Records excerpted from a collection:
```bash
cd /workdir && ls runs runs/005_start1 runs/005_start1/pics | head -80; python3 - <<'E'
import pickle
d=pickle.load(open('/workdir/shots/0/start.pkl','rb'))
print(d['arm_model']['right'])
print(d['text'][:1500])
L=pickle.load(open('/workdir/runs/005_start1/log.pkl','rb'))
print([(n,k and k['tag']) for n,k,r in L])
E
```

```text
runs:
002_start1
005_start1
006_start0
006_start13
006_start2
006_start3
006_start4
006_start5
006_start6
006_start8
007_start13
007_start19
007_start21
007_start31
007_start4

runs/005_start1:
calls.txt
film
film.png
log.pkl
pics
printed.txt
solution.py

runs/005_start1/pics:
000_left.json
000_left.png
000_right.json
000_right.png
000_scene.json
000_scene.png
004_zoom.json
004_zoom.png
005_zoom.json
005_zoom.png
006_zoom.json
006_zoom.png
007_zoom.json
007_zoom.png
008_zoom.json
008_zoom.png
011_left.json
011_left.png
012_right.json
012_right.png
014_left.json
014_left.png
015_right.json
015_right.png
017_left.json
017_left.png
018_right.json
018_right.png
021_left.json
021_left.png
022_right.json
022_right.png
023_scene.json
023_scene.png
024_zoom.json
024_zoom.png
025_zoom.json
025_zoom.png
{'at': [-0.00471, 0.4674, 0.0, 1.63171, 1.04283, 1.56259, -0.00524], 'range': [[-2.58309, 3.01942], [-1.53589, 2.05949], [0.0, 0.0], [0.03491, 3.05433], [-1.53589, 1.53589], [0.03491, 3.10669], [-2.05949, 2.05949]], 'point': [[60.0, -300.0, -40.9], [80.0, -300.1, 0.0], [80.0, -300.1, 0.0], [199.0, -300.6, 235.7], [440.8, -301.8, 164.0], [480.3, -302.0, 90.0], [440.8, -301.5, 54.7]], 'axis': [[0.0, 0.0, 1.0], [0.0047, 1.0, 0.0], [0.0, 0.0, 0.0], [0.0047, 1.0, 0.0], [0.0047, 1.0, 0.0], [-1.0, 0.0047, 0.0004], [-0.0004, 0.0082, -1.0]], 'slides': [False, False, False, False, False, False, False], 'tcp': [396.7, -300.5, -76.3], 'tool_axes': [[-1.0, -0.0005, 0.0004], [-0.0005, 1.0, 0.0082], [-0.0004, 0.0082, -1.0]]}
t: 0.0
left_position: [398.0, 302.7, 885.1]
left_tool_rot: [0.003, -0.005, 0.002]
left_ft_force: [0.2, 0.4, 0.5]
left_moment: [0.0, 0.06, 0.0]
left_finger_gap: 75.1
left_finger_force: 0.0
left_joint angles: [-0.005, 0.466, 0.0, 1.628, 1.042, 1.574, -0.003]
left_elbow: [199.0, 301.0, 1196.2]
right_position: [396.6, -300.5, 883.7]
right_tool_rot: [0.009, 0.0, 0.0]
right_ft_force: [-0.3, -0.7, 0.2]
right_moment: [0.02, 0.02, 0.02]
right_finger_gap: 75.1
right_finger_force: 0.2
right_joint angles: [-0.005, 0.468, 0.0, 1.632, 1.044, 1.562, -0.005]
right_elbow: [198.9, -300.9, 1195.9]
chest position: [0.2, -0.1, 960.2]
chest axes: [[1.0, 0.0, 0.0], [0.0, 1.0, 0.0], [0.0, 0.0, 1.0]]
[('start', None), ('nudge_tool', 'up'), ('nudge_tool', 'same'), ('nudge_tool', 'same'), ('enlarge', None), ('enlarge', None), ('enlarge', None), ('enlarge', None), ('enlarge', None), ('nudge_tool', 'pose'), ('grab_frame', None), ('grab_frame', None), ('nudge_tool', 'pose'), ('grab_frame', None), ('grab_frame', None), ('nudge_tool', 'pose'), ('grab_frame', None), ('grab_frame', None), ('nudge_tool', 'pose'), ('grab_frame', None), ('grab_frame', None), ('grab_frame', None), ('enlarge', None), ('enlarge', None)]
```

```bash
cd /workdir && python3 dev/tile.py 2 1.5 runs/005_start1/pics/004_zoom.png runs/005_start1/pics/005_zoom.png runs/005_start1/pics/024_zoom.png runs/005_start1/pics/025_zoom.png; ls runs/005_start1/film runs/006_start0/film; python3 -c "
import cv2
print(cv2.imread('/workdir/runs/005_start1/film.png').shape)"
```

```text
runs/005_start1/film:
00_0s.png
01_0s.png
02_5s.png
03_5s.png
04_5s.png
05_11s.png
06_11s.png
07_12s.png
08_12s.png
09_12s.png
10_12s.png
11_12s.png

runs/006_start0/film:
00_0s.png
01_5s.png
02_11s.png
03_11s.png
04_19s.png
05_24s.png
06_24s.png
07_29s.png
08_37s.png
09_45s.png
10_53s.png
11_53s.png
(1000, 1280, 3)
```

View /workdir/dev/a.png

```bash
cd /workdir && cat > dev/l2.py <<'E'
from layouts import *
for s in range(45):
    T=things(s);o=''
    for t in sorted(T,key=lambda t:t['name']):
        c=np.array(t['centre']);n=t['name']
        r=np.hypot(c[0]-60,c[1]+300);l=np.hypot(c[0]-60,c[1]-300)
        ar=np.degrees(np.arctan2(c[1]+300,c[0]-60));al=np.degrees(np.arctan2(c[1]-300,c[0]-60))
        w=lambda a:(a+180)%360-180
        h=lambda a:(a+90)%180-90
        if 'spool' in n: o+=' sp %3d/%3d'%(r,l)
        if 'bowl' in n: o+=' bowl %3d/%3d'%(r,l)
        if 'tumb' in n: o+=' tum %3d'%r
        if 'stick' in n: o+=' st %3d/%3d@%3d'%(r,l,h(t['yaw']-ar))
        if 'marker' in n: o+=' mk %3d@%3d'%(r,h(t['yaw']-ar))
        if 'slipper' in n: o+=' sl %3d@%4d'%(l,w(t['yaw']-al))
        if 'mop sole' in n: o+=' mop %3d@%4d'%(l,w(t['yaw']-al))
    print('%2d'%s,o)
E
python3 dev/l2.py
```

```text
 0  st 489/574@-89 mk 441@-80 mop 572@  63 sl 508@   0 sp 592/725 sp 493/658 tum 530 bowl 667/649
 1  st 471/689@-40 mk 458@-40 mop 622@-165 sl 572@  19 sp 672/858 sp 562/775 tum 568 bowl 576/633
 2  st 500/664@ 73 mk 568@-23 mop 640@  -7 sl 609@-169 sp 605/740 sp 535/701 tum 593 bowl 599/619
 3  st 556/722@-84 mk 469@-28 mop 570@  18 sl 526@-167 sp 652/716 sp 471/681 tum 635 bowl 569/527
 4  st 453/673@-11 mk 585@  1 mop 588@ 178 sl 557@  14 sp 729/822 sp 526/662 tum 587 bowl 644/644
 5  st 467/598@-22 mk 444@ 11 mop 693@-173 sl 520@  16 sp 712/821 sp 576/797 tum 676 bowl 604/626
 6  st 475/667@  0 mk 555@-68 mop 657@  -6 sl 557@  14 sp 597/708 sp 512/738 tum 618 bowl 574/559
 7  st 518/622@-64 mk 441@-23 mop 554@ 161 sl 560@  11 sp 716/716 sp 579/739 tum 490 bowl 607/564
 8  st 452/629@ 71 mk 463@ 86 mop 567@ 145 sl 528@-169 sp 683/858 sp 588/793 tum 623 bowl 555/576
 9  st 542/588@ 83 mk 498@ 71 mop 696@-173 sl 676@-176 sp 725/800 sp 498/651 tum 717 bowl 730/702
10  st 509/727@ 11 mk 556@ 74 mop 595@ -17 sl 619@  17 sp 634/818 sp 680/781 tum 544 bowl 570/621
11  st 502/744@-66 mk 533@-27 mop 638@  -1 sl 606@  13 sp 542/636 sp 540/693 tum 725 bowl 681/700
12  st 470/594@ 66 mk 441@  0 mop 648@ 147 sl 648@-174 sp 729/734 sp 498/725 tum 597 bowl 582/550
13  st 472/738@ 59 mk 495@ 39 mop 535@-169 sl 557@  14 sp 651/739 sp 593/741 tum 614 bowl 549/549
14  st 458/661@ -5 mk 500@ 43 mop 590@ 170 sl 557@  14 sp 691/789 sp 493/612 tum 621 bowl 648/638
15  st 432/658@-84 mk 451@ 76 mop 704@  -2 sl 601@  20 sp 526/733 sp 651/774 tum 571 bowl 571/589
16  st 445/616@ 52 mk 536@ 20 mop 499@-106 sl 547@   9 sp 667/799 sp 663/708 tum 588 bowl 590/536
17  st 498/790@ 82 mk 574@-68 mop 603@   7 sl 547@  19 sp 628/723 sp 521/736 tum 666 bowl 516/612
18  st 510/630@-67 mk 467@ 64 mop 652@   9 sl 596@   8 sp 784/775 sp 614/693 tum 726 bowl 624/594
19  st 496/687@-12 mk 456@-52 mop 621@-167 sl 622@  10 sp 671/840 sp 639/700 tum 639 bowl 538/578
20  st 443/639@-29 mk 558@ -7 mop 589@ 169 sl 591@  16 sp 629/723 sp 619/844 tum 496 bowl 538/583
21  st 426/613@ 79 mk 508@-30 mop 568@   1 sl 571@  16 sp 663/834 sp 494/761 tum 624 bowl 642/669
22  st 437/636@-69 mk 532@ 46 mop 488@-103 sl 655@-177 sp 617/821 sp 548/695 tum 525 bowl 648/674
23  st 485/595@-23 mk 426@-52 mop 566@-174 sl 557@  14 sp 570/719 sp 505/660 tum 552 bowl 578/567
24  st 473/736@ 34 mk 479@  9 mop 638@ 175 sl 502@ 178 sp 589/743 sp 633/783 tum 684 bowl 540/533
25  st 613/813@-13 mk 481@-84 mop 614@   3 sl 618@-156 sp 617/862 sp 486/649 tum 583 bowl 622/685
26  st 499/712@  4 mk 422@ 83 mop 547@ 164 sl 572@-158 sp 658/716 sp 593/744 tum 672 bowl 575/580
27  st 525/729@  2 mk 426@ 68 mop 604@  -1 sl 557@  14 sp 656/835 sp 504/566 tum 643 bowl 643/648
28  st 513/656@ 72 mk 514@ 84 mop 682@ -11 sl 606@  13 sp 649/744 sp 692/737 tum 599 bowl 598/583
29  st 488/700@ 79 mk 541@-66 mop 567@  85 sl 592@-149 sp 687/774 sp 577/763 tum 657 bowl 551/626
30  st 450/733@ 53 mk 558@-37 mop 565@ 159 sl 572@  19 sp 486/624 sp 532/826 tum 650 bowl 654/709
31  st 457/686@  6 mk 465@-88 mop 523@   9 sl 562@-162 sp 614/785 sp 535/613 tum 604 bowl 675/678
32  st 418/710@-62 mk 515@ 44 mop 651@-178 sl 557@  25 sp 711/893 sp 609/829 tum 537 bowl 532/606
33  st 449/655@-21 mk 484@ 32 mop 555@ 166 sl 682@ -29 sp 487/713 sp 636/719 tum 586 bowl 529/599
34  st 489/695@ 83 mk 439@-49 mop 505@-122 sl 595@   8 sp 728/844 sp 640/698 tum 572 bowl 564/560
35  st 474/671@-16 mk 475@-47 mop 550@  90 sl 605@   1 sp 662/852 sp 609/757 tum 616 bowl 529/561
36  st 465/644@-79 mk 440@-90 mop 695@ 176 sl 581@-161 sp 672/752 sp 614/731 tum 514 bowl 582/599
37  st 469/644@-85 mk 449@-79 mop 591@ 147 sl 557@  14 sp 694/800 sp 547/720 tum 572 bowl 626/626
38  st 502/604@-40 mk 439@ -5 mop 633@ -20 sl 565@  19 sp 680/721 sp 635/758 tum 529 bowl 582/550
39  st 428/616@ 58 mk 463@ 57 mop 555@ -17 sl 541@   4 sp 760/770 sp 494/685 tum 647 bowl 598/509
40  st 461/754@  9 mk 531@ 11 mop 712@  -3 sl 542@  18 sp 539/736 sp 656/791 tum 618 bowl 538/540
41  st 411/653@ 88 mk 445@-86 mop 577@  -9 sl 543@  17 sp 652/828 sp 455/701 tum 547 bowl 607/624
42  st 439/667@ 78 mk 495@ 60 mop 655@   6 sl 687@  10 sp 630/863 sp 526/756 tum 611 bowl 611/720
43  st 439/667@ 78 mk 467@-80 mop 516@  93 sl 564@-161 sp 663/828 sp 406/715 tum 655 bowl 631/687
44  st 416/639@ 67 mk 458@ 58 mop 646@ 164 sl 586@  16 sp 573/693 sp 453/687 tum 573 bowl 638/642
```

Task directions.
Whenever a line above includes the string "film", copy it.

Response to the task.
film
film.png
cd /workdir && python3 dev/tile.py 2 1.5 runs/005_start1/pics/004_zoom.png runs/005_start1/pics/005_zoom.png runs/005_start1/pics/024_zoom.png runs/005_start1/pics/025_zoom.png; ls runs/005_start1/film runs/006_start0/film; python3 -c "
print(cv2.imread('/workdir/runs/005_start1/film.png').shape)"
runs/005_start1/film:
runs/006_start0/film:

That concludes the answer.